The school invited elementary students to watch the middle school students’ adaptation of The Tempest. The children went wild for the storm. It was manufactured by an easy, but visually gripping, stomping. The students stood in a long line and stomped slowly at first, in perfect unison. The waves of stomping increased momentum with painful anticipation until the intensity became so hard and so fast the performers, in this case the entire 8th grade, were running in place.

Their faces were set like they had watched YouTube videos of Haka dancers.

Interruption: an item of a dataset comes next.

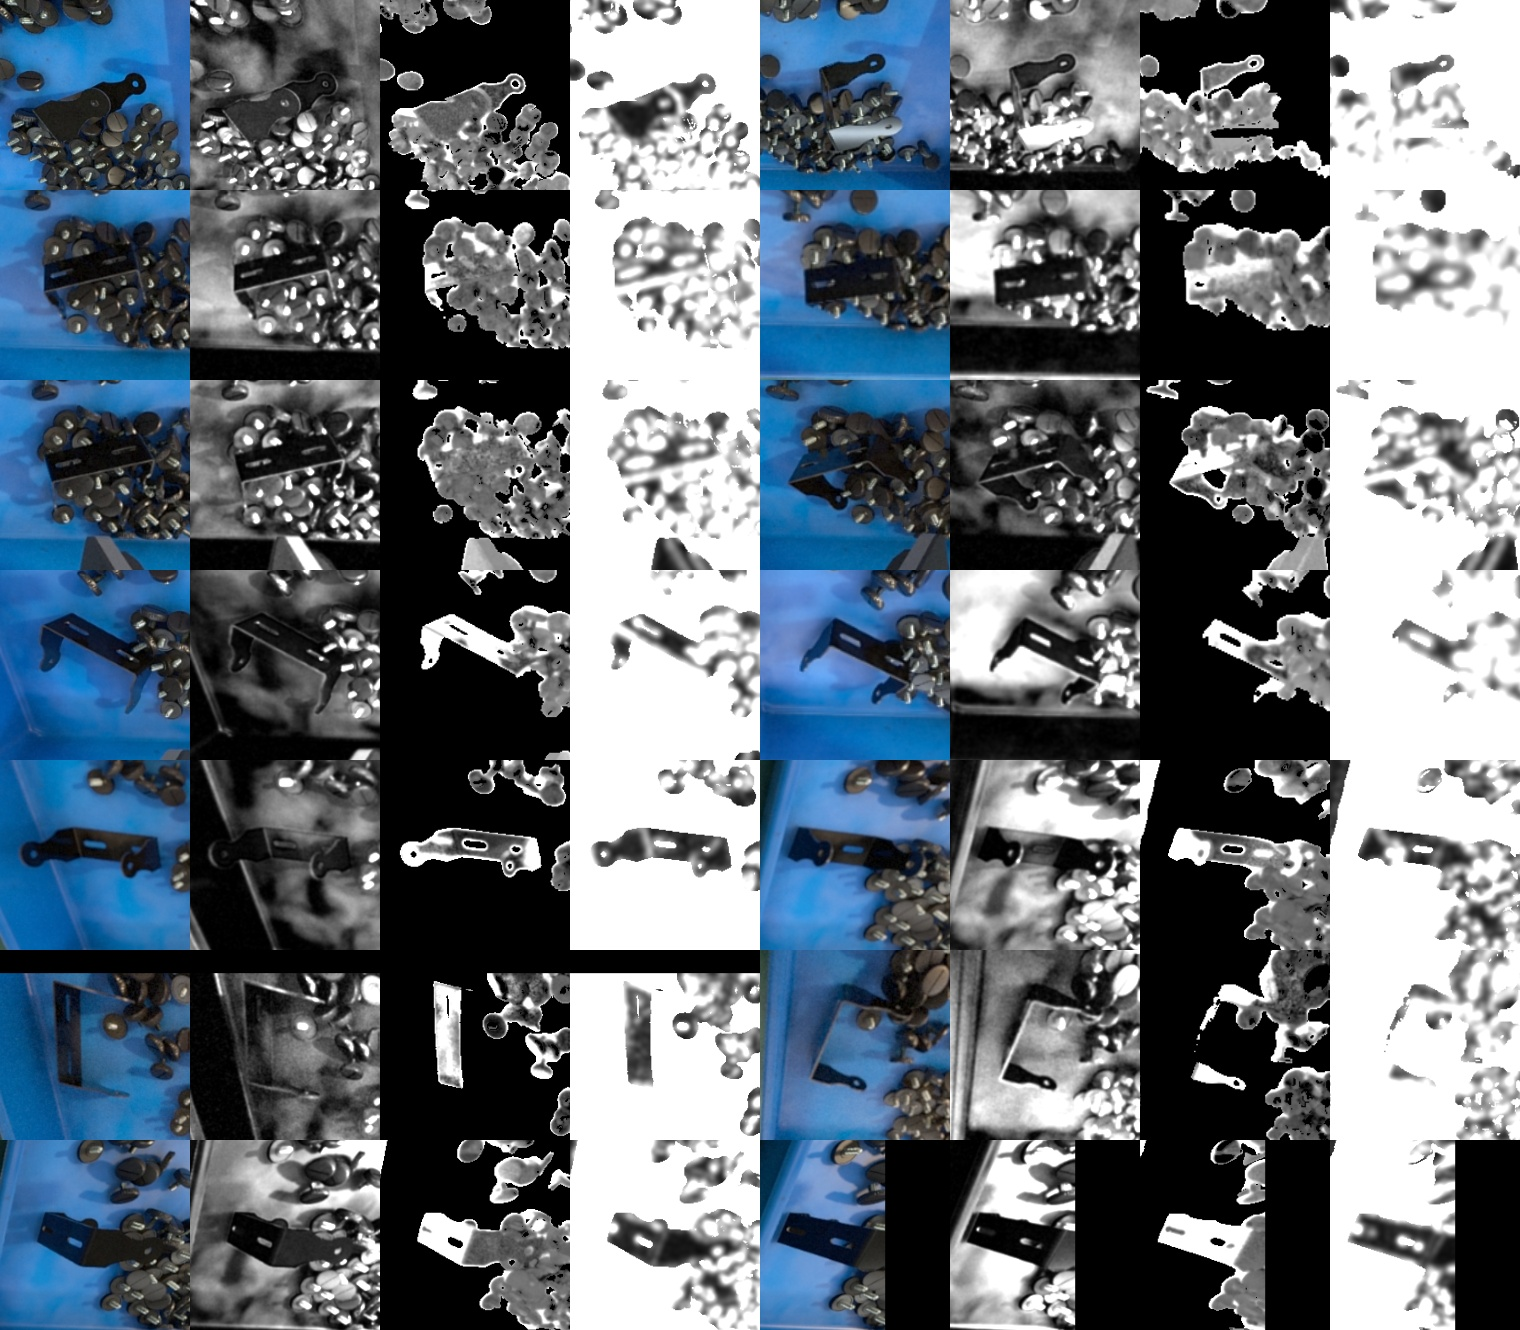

They pounded the resin varnished stage so hard and so fast that one of them inadvertently shouted their own name.

The children lost it. They chanted the name. The kid became a star and a storm unleashed. The cycle of the world.

Seeing the students after the show with their smiles and colorful backpacks lifted me. I vowed to return to my own sweetness. It was connected, somehow, to my ferocity. After the short strike, I dipped into an organic bakery and bought a lemon scone. I dropped a piece for the pigeons and looked out at Hell’s Kitchen’s transient marchers, speeding for the Port Authority, to work or home, dinner or a show. Unconsciously, did I know the marquee for Geoff’s play would beckon there in the dusk with sugar crystals crumbling from my lips?

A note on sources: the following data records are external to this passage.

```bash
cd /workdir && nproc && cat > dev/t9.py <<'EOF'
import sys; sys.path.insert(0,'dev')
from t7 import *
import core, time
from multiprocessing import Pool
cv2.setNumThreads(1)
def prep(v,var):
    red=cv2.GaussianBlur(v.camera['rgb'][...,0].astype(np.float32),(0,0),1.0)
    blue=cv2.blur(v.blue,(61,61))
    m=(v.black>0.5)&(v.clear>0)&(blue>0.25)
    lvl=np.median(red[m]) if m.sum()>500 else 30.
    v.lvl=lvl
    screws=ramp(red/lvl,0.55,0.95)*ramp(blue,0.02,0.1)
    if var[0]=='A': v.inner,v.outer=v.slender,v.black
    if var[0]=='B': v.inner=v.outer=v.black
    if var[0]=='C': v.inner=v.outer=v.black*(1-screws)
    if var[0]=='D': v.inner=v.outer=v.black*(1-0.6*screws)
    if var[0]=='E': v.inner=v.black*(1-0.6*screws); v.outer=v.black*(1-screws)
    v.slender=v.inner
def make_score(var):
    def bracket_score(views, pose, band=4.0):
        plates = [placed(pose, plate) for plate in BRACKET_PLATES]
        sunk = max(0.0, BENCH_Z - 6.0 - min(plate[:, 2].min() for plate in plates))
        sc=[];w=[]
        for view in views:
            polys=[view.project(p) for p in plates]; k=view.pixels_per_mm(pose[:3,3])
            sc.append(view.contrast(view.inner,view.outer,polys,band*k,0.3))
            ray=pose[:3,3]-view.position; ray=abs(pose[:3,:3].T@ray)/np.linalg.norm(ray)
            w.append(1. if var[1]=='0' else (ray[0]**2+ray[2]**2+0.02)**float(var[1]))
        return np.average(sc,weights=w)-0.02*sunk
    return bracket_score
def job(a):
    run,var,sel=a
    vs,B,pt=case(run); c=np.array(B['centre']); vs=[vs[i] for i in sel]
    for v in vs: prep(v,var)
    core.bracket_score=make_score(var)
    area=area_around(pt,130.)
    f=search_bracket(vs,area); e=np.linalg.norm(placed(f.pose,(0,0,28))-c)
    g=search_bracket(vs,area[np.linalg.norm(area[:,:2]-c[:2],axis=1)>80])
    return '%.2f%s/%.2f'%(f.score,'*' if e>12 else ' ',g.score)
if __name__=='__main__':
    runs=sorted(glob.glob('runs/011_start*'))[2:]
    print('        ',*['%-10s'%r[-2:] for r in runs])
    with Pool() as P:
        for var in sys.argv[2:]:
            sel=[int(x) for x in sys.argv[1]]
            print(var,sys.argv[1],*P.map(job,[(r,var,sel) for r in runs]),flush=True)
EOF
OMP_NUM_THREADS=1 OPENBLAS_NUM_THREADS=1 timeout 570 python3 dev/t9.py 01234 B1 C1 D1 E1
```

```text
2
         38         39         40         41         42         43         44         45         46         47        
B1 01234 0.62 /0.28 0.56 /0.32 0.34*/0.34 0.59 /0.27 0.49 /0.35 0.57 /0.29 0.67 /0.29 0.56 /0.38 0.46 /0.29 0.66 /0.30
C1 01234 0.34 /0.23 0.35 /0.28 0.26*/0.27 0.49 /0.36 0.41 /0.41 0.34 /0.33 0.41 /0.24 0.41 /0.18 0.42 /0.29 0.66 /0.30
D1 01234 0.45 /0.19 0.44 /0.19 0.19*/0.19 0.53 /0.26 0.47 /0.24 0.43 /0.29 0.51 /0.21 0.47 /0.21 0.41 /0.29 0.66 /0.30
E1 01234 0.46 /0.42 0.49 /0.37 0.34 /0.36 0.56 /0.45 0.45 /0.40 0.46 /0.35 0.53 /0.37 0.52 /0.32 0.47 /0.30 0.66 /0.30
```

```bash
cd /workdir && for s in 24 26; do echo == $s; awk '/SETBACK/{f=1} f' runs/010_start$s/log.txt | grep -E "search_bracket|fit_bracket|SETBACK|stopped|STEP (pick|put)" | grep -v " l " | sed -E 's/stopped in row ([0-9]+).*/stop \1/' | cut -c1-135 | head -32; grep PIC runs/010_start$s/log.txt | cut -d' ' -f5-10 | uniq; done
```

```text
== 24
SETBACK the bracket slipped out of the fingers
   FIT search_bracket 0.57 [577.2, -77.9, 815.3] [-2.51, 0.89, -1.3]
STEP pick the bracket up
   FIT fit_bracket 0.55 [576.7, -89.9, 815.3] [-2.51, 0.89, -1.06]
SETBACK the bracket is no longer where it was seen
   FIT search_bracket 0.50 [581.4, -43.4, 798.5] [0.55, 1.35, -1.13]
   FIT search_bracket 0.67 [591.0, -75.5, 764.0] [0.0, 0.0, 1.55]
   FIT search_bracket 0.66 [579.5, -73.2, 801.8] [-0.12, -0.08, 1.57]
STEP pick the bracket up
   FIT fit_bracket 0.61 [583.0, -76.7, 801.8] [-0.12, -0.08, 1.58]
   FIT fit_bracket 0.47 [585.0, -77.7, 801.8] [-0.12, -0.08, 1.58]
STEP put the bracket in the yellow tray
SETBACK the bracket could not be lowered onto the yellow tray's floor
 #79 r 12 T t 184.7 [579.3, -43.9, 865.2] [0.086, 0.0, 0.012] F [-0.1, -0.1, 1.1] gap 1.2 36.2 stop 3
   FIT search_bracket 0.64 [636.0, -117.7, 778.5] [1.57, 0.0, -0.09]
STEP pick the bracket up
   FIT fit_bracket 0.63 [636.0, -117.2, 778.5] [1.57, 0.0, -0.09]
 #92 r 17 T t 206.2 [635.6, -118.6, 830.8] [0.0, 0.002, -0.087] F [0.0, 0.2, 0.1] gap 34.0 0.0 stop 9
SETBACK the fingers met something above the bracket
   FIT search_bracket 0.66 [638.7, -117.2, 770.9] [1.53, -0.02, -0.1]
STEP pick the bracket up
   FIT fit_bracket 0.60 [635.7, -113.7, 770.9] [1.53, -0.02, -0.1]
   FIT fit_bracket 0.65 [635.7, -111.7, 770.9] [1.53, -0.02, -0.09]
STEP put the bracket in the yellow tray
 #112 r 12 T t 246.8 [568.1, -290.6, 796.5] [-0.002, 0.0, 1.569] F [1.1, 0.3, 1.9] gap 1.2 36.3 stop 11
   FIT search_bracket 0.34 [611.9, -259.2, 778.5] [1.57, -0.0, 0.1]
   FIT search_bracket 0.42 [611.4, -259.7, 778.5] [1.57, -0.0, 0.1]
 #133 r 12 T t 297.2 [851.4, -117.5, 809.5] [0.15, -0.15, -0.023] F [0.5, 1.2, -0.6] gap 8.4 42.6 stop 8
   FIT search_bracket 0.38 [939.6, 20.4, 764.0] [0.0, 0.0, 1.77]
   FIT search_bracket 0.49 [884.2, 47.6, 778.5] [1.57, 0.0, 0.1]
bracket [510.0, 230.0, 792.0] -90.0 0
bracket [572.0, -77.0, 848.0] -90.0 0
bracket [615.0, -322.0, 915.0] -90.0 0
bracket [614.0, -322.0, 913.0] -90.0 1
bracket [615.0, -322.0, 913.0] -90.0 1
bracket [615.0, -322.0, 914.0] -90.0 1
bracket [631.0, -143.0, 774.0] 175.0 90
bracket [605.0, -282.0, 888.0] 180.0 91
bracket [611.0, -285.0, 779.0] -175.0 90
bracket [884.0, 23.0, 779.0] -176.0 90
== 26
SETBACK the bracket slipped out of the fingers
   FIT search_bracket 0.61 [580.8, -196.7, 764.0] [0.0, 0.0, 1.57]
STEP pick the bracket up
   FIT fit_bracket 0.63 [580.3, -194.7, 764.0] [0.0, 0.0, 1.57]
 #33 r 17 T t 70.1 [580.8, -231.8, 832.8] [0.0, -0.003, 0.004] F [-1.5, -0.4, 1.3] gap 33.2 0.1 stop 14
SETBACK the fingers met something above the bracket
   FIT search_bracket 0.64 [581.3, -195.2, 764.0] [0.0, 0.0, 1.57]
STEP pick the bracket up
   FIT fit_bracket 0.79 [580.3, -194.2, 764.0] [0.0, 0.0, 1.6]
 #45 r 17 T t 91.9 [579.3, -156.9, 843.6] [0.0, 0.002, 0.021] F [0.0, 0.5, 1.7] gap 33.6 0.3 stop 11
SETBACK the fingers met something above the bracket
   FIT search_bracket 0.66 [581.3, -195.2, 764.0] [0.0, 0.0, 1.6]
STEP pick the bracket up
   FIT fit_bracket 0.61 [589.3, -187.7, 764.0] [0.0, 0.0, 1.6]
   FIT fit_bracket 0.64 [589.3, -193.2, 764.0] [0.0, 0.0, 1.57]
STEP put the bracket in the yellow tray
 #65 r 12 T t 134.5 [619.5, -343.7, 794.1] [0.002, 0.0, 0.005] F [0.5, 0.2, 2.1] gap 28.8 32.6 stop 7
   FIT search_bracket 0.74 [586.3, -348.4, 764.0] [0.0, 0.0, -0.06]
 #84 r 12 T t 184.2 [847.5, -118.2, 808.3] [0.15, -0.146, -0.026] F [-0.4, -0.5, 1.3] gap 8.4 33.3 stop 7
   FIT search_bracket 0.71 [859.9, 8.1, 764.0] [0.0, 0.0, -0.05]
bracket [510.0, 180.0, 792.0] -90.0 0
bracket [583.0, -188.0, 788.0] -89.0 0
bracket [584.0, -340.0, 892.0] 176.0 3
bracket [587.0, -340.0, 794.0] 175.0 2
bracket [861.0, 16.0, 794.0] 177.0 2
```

I would be sweet, I would be sweet. I went dutifully.


Unfortunately, the house manager shook her head. “There are no seats left,” she said. “You should have come earlier.”

You should have come earlier,” I said.

Luckily, she laughed.

“Unless,” she said, curling an invisible mustache and stroking an invisible beard, “You’re willing to run on and off the stage.”

I didn’t think I was, no. I’d take the long train back to the coast. I would make better friends, or if not, I’d watch the scraggly shore birds fight for pizza crusts. I was ready to forget Geoff, forget this theatre, but the manager confused my frozen stance with assent. She asked an usher to take over her station while she led me house right. She showed me a lever on the side of the stage beside my seat.

I panicked. “What does this control?”

“The lights.”

“What lights?”

She laughed. “Don’t worry, just jump up and give it a tug when the actors go on.”

I shook my head, but either she didn’t see or pretended not to.

“And then what?”

I waved my arms, but either she didn’t feel or pretended not to.

“Audience participation,” she said.

She pivoted and walked back to her long line, leaving me to my chair in the darkest corner of the house, with terrible sightlines and all the power you could ask for. Delicious revenge was right there in my hands if I wanted it, but I didn’t.

When I tugged the lever in offering to the grand old show, believe me when I tell you the light was so glaring, I heard its filaments bristle. I stood electrically shocked, bathed in peripheral luster, and fully seen by my nemesis, who dropped his head in reverence. His next ninety-seven minutes depended entirely on my kindness and even in the throes of my sweet vow, I pitied him. His stunned legs shook. I did not know when I would be needed again in this performance, so instead of returning to my seat, I stood there beaming, tall spined and watching, my face twisting, my feet gently stomping, my hand ever on the lever of this expense.